Non solo il caso pandoro non è isolato, ma ci sarebbe addirittura uno schema. Uno “schema Ferragni“. Gli atti dell’inchiesta che ha travolto l’influencer parlano di una condotta «ripetuta nel tempo» da parte dell’imprenditrice, che «accosta a operazioni di tipo commerciale intenti benefici» pubblicando post e video «apparentemente fuorvianti», ma «idonei a condizionare il consumatore nelle proprie scelte d’acquisto». Questo non sarebbe accaduto solo nel novembre 2022 con il pandoro della Balocco, ma precedentemente anche con la bambola Trudi e le uova di Pasqua di Dolci preziosi. A delineare lo “schema” è il decreto con cui la procura generale della Cassazione affida per competenza a Milano l’inchiesta sul pandoro che vede Chiara Ferragni indagata per truffa aggravata.



Oltre a mettere in fila i ricavi incassati dall’imprenditrice, rimarca i meccanismi della presunta finta beneficienza, concludendo che l’unica a guadagnarci sarebbe stata proprio l’influencer. Come riportato dal Messaggero, si parla di un profitto «ingiusto», ottenuto «con l’inganno» nei confronti dei consumatori che avrebbero subito un «duplice» danno. Hanno comprato il pandoro sull’onda emotiva di «un messaggio pubblicitario manipolatorio» e l’hanno pagato a «prezzo maggiorato», nella convinzione di contribuire così alla «finalità benefica la cui serietà era garantita anche dalla credibilità di una influencer da circa 30 milioni di follower».



CHIARA FERRAGNI, DOPPIO DANNO (E GUADAGNO)

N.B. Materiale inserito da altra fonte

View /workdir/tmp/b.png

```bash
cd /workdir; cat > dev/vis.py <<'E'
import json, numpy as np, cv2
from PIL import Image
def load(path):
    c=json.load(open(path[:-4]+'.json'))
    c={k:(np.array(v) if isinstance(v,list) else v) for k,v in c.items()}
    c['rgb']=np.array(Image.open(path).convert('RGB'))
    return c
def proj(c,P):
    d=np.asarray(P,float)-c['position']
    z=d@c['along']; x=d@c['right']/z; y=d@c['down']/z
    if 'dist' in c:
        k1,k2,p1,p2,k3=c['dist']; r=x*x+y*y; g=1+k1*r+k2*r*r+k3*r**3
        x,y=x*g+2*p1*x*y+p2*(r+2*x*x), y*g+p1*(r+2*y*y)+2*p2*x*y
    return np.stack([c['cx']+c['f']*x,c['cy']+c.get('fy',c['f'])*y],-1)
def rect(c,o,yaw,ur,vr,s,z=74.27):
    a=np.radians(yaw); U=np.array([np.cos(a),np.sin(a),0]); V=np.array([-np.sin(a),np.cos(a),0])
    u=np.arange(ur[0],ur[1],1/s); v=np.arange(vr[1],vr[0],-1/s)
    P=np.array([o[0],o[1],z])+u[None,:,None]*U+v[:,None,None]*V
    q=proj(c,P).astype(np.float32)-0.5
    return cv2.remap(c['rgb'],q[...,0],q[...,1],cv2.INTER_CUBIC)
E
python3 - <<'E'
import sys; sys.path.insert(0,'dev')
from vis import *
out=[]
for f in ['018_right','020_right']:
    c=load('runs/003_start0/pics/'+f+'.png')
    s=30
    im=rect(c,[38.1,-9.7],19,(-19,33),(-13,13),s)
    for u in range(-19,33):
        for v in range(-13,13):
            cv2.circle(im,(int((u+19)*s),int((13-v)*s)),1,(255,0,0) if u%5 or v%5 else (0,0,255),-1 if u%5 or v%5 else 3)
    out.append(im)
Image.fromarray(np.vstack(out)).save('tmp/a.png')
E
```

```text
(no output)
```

Lo stesso reato per il quale è indagata Chiara Ferragni è stato ipotizzato anche nei confronti di Fabio Damato, manager, amico e suo stretto collaboratore. Per i magistrati si sarebbero spinti un po’ oltre, infatti ritengono che sussistano «indici esteriori, di tenore non equivoco, idonei a dar conto di una unitaria programmazione, nell’ambito di un medesimo disegno criminoso, dei diversi fatti di reato», in considerazione «dell’unitarietà della spinta a delinquere, dell’analogia del modus operandi e de lasso temporale che separa i diversi episodi», scrive infatti il sostituto pg Mariella De Masellis nel provvedimento, come riportato dal Messaggero. Chiara Ferragni avrebbe guadagnato due volte con le operazioni oggetto d’indagine: firmando i contratti di sponsorizzazione con le aziende e accrescendo la sua reputazione.



Infatti, il profitto dell’influencer, come evidenziato dall’aggiunto di Milano Eugenio Fusco che ha aperto il fascicolo, «è consistito anche nel rafforzamento mediatico della sua immagine», dal crescente consenso ottenuto «veicolando una rappresentazione di sé strettamente associata all’impegno personale nella charity e in tal senso è stata orientata anche la campagna Balocco». L’«enfatizzazione della finalità benefica» del pandoro, «amplificata dai mezzi di comunicazione» usati a partire dai social, ha indotto «in errore i consumatori».

I COMPENSI PER LA PRESUNTA FINTA BENEFICIENZA

Prima di quello che Chiara Ferragni ha definito un “errore di comunicazione”, l’influencer guadagnava fino a 75mila euro per un post su Instagram e 30mila euro per una storia. Il suo impegno benefico, secondo la procura di Milano, potenziando la sua immagine ha determinato di riflesso l’aumento dei compensi percepiti. Lo dimostrerebbe la campagna pubblicitaria per le uova di Pasqua di Dolci preziosi, con un compenso erogato di 500mila euro per la Pasqua 2021 e di 700 mila l’anno successivo. Invece, per il pandoro Balocco, il tariffario di Chiara Ferragni prevedeva «un corrispettivo in misura fissa» di 400mila euro alla società Fenice per tre post e altrettante storie su Instagram, più 675mila euro a Tbs Crew per un post e nove storie.

In tutti «si lasciava intendere» che Chiara Ferragni fosse «parte attiva» nella donazione all’ospedale, con un «accresciuto consenso» che «comporta incrementi nei cachet accordati dai partner commerciali». Nelle carte dell’inchiesta si fa riferimento anche alle mail tra i team dell’azienda dolciaria e di Chiara Ferragni, da cui si evince, come riportato dal Messaggero, che le parti avevano «già approvato» che l’elargizione da 50 mila euro sarebbe stata effettuata prima dell’inizio «della vendita del proddotto».